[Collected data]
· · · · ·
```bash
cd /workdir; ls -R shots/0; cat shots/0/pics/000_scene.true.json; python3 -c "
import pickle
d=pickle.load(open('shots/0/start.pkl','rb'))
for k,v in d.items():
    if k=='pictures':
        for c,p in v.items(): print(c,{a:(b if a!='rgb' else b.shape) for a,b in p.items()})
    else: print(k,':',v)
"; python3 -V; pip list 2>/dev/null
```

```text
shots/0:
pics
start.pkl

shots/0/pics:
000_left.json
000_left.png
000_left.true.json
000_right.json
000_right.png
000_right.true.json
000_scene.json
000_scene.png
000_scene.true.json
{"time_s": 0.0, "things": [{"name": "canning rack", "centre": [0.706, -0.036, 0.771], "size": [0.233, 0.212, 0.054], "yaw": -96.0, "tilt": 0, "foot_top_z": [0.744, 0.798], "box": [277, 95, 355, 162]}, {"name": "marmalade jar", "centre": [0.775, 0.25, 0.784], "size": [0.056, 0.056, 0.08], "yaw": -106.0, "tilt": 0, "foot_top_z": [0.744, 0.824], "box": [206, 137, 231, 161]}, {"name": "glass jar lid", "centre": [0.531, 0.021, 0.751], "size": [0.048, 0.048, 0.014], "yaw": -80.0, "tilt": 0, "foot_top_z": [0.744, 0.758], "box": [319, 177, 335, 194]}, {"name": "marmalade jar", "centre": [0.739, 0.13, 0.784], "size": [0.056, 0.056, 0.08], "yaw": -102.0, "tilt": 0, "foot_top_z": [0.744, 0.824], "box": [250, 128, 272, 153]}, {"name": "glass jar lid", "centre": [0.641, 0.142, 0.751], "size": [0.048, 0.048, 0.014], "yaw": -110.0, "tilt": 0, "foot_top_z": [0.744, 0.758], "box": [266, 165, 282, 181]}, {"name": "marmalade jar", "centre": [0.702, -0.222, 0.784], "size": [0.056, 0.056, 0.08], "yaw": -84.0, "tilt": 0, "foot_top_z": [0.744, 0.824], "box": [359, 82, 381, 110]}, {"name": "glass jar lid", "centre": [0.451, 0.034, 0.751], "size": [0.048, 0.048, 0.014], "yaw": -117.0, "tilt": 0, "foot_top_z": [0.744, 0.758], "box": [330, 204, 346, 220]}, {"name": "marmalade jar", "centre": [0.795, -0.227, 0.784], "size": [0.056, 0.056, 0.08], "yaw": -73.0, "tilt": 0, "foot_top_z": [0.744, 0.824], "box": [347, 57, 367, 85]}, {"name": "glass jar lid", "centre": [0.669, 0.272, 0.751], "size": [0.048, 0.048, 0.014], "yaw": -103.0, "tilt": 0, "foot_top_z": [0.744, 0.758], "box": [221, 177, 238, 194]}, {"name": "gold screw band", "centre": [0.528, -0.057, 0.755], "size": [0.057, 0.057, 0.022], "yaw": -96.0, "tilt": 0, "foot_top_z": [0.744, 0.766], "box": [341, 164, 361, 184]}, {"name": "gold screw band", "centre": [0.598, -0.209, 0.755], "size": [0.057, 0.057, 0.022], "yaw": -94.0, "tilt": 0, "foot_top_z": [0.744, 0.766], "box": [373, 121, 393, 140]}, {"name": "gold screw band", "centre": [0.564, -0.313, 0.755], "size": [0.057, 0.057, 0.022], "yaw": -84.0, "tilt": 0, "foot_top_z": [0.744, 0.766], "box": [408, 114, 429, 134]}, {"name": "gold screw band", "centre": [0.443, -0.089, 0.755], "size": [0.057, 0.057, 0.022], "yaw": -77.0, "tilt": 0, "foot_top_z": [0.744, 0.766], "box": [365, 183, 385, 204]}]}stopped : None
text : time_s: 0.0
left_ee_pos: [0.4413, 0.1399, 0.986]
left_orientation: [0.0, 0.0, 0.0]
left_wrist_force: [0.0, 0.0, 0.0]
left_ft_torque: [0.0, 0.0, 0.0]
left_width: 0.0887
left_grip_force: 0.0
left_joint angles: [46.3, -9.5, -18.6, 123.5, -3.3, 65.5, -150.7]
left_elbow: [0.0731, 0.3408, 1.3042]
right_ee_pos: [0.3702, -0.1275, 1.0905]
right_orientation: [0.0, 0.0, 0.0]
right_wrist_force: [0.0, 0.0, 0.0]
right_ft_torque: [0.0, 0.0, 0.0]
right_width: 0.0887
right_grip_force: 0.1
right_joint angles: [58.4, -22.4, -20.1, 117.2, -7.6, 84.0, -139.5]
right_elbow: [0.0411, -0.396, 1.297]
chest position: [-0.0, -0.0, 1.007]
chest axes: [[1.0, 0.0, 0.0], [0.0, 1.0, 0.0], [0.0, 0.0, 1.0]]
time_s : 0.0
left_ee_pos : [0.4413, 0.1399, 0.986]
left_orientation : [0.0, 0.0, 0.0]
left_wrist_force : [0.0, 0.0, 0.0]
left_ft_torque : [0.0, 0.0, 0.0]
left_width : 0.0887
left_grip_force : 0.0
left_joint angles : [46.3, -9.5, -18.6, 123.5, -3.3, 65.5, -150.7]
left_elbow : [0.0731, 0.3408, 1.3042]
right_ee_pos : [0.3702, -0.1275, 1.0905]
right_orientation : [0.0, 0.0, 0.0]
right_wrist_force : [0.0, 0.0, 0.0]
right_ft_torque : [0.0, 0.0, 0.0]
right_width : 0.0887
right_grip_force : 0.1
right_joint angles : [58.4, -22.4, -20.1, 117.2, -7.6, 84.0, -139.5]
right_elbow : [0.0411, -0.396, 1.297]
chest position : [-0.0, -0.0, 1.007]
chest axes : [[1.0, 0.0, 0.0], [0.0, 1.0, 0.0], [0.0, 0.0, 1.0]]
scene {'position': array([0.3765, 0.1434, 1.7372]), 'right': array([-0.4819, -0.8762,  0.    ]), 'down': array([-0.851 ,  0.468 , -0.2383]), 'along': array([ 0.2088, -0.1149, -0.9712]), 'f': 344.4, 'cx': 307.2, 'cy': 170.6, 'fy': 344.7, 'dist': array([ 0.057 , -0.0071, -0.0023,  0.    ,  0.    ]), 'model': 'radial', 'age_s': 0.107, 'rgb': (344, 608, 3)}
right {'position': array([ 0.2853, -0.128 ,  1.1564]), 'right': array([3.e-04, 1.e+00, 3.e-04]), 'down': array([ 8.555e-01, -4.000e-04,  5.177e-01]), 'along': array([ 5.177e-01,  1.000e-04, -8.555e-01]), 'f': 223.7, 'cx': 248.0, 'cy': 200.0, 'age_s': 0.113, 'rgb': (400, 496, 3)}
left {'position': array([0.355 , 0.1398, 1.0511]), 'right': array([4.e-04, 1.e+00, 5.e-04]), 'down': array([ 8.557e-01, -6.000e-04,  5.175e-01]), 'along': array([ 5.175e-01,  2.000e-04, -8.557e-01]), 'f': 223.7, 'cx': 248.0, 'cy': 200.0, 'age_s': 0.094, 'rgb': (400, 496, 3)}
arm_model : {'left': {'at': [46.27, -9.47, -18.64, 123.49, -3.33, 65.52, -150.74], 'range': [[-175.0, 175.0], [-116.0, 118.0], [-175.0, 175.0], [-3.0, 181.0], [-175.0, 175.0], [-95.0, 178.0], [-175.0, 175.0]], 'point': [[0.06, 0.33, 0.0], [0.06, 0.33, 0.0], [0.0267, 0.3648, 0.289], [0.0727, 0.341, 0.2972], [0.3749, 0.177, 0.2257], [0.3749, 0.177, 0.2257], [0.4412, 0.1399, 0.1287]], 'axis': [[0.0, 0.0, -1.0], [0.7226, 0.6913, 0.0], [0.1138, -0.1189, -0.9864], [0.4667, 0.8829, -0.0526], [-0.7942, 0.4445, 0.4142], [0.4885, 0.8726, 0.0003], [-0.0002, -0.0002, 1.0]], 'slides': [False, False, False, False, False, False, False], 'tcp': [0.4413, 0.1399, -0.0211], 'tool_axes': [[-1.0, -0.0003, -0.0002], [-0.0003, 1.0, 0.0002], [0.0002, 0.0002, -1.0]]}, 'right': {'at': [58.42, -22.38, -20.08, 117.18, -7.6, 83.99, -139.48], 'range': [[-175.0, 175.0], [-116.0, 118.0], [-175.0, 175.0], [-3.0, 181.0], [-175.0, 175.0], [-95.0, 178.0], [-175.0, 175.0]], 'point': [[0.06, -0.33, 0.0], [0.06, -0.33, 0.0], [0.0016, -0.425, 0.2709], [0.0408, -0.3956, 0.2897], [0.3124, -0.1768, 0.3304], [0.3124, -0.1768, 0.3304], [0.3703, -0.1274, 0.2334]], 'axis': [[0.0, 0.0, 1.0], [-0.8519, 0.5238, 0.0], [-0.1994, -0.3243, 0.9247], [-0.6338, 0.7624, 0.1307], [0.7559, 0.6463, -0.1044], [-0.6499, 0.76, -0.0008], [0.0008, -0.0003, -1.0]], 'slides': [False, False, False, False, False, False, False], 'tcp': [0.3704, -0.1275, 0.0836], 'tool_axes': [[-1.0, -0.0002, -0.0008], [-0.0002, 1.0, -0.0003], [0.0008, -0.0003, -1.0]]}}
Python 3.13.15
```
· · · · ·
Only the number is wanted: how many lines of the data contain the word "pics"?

3